After dropping our bags at the apartment, we headed towards the river to take a stroll and see the beautifully renovated Dadaocheng Wharf 大稻埕碼頭. We sat on one of the benches under a tree and enjoyed the view while snacking on our chocolate. We took lots of photographs. The wharf is located a few blocks from Dihua Street. We followed the signs to reach the place. After that, we walked back to Dihua Street.
As we walked along Dihua street, we noticed that the architecture in this neighbourhood was quite different from what we found in the other areas of Taipei. The buildings here belong to other, older times; from Qing's Dynasty and Japanese Era. The construction styles on show in Dihua Street are not likely to be found anywhere else, since the street is one of the oldest ones in Taipei. Some of the buildings have been designated as historic sites, with plans in motion for their preservation and restoration.

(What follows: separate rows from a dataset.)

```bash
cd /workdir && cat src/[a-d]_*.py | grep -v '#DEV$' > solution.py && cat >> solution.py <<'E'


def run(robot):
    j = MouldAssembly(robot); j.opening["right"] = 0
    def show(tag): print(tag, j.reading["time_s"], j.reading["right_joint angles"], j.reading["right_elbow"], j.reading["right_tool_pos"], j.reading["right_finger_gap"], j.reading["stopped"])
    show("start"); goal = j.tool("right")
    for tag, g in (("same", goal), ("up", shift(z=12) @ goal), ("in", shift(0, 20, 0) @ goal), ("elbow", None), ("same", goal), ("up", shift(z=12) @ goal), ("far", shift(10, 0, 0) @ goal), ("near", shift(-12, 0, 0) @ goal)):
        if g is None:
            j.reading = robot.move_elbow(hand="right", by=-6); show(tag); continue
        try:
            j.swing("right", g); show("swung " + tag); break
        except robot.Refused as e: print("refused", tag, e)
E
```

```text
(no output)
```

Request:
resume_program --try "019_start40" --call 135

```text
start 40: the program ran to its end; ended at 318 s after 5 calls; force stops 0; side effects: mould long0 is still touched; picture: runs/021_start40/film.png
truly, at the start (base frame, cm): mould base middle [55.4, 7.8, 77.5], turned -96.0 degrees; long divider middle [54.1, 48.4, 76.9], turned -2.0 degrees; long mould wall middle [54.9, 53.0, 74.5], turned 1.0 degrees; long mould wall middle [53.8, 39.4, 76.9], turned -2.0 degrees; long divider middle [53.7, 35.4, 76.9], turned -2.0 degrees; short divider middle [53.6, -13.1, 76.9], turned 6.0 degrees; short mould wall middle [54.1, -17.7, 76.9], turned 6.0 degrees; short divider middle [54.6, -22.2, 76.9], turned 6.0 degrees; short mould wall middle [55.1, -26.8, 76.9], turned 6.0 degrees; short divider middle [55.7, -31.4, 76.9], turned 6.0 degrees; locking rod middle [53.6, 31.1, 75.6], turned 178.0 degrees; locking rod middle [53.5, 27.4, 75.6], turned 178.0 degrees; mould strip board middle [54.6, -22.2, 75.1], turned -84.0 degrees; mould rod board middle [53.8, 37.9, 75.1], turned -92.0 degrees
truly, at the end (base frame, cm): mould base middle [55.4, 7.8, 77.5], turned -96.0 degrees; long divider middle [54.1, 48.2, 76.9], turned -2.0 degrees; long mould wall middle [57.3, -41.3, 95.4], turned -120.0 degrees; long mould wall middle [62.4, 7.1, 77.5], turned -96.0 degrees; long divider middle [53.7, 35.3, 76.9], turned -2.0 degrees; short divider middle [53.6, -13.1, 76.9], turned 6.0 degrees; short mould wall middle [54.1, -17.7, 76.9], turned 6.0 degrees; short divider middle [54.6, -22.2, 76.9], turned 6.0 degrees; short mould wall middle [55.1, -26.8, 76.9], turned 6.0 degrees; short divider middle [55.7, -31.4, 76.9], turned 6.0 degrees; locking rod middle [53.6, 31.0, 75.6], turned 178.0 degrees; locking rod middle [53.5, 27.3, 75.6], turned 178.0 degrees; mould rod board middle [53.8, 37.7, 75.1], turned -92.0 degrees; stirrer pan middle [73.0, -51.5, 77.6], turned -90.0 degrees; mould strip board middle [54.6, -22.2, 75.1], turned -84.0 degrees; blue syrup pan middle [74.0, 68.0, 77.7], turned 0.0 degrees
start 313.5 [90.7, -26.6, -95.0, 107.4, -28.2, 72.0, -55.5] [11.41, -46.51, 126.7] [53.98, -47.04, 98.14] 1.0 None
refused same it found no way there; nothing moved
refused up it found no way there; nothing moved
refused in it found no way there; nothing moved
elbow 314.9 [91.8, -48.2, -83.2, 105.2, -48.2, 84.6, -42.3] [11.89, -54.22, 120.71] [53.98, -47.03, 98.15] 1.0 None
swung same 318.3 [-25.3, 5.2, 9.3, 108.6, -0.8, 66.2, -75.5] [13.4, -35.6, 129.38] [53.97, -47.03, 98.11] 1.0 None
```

The Xiahai City God Temple (台北霞海城隍廟) is located not far from Yong Le Market, along Dihua Street. We were told that many actresses and models in Taiwan who are single and on the lookout for their other half go to this temple to pray to the Old Man under the Moon (月下老人) for assistance in getting the man of their dreams.
Being a home sewist and DIY kind of person, I could not resist the temptation of visiting Taipei Fabric Market 永樂市場. One can easily spend a whole afternoon wandering around the fabric and tailor shops. There are just so many choices of fabric that is hard to find back home.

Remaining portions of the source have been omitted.